Soil bacterium identified as Bacillus toyonensis (OQ071612) using morphology, biochemical tests, and 16S rRNA sequencing. This bacterium is known for its beneficial bioactive compounds, including antifungal secondary metabolites. Previous studies reported its antifungal activity against various fungal pathogens and antimicrobial properties. The antifungal metabolite was identified as 6-methoxy-1H-indole-2-carboxylic acid (MICA) using spectral analysis e.g. UV, 2D-NMR and LC-MS harboring the well-known antifungal and antimicrobial moiety, indole carboxylic acid. This represents the first report of this specific metabolite production by B. toyonensis OQ071612.
MICA was secreted extracellularly by B. toyonensis (OQ071612) with a high yield (0.28 mg/mL) exhibiting significant fungicidal activity against Candida albicans and Aspergillus niger. Response surface methodology (RSM) was employed to optimize the production of the antifungal metabolite. Starch, peptone, temperature, and pH were identified as significant factors influencing its yield. Under optimized conditions (starch, peptone, 37°C, pH 7), a remarkable 3.49-fold increase in production was achieved compared to unoptimized conditions. This substantial improvement paves the way for potential large-scale production and application in antifungal therapy.

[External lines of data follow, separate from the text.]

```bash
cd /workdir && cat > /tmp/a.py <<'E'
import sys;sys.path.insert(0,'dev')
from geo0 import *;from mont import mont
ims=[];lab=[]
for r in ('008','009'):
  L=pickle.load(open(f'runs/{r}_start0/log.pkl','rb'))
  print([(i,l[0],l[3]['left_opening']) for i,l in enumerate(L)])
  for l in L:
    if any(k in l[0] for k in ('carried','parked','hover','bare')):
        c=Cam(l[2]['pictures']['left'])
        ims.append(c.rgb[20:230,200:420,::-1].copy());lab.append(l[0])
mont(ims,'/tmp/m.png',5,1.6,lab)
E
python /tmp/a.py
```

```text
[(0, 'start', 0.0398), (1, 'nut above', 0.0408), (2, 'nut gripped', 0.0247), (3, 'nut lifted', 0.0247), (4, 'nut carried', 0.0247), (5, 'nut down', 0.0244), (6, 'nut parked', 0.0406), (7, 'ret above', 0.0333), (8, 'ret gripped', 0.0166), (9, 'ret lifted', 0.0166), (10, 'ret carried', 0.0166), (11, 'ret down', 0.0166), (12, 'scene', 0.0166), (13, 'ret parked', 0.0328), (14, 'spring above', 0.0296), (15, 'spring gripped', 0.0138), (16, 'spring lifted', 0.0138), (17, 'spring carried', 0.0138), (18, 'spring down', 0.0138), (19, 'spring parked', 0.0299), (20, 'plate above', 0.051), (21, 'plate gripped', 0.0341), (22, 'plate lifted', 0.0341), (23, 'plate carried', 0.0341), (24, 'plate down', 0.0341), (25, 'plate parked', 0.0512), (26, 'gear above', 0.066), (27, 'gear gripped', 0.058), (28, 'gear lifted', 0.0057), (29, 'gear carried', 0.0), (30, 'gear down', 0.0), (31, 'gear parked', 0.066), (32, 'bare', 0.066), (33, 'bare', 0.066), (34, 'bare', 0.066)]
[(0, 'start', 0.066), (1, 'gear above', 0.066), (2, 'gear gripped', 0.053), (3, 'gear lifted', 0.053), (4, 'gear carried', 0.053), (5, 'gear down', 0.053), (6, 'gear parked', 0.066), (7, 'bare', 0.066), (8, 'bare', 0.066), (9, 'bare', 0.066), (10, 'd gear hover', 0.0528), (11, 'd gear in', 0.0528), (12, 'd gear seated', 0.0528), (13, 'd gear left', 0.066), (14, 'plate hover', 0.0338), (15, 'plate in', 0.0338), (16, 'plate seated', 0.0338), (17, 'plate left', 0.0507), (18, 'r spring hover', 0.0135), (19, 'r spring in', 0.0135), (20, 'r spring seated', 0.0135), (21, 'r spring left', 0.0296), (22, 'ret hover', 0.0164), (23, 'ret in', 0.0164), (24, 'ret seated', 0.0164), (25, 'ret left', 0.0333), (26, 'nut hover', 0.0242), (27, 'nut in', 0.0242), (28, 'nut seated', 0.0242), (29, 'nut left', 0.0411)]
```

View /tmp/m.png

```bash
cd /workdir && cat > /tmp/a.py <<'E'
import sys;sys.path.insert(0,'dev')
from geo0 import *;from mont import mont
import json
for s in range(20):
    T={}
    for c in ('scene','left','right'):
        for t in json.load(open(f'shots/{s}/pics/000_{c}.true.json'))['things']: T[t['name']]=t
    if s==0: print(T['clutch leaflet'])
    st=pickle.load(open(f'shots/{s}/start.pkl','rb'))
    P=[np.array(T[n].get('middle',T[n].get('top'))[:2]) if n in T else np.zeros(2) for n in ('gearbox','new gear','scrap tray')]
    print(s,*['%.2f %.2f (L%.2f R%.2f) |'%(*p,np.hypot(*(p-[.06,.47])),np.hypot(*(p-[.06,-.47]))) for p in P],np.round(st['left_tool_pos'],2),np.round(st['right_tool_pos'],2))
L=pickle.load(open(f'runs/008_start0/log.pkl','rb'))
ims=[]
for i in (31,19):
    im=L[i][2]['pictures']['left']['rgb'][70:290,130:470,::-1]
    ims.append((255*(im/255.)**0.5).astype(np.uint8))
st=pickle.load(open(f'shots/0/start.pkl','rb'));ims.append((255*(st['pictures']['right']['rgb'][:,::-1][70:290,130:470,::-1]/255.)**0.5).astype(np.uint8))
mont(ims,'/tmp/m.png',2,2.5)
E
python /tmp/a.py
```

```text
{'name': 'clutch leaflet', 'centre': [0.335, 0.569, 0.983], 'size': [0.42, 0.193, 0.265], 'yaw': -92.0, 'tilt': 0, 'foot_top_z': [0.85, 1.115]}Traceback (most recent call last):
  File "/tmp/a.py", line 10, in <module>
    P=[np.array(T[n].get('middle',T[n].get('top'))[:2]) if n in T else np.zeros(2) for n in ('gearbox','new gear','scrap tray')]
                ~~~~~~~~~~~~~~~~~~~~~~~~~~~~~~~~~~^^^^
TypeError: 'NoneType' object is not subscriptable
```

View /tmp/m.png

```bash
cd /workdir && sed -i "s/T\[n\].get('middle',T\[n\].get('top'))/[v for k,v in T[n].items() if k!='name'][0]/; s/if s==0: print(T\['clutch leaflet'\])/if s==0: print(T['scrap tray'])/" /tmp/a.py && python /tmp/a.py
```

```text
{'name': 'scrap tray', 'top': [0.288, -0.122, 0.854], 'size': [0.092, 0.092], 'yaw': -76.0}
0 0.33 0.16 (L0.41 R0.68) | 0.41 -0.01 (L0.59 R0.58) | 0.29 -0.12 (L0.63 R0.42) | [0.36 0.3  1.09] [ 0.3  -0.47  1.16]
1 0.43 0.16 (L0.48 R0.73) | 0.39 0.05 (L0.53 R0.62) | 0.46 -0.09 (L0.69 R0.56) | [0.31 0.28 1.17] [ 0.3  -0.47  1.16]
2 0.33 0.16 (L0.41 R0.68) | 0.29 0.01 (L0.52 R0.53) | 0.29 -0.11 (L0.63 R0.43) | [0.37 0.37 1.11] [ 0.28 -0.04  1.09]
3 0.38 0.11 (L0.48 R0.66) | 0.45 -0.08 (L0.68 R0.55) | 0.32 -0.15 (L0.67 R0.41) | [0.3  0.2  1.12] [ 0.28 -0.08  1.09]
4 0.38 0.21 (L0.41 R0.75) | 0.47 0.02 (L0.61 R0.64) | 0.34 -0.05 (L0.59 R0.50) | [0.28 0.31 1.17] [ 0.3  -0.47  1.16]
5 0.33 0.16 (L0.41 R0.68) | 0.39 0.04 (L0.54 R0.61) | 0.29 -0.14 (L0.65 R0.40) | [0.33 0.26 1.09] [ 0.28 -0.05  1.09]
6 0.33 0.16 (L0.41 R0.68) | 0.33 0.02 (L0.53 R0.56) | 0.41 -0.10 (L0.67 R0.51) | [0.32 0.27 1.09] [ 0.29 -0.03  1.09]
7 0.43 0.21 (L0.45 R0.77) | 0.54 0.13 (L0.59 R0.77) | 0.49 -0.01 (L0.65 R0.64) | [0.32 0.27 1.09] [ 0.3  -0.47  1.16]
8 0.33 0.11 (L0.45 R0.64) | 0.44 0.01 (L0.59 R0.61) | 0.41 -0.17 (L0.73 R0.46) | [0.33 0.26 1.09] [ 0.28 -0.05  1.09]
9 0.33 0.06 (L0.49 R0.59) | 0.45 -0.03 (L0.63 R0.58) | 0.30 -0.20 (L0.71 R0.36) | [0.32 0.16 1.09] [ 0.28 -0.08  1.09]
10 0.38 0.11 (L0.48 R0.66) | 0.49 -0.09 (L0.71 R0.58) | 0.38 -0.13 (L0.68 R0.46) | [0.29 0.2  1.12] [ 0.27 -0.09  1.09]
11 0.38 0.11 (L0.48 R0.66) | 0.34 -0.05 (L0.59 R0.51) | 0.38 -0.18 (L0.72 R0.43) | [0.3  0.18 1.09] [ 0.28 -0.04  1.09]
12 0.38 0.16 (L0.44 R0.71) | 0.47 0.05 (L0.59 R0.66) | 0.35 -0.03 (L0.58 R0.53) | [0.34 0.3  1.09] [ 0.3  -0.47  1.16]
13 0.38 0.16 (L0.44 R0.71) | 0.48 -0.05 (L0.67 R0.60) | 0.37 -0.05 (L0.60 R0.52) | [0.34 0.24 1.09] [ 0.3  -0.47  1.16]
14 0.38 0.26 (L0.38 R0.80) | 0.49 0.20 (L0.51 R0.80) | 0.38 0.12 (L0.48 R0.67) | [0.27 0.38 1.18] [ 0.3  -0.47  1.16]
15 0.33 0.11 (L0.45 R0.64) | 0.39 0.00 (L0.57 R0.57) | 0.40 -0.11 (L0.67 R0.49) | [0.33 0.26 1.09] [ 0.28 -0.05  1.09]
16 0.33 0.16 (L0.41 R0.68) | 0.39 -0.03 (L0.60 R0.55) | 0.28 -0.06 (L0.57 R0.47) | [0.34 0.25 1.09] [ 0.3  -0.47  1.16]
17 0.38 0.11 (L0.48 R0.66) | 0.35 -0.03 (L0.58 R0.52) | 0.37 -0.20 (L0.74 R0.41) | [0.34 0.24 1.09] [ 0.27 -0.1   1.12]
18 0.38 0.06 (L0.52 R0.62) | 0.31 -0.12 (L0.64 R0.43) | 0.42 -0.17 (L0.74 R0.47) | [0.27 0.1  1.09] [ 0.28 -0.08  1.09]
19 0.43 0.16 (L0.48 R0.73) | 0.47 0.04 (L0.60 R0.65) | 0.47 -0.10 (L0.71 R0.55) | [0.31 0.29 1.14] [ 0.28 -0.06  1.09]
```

This study also successfully developed and optimized nanosponges loaded with the potent antifungal compound ODHP (extracted and purified in our previous lab study) & MICA for topical application. Employing a Box-Behnken design, the researchers achieved optimal particle size, distribution, and drug entrapment within the nanosponges. characterization revealed a homogenous spherical morphology with suitable stability and monodispersity. Encapsulated within a carbopol 940 hydrogel base, the ODHP&MICA-nanosponge formulation (ODHP-NS-HG &MICA-NS-HG) exhibited excellent spreadability, high drug retention, and favorable release kinetics. In vitro studies demonstrated superior antifungal activity against C. albicans compared to the control, while maintaining acceptable cytotoxicity against mammalian cells.
Notably, in vivo studies in a rat model revealed enhanced survival rates, increased dermal collagen deposition, and accelerated wound healing in ODHP-NS-HG &MICA-NS-HG treated groups. Furthermore, ELISA analysis indicated suppression of inflammatory markers and upregulation of a pro-angiogenic factor, suggesting the formulation’s ability to combat inflammation and promote tissue repair. Overall, this study presents a promising ODHP-NS-HG &MICA-NS-HG with potent antifungal activity, enhanced wound healing potential, and minimal side effects, paving the way for its future application in topical fungal infections.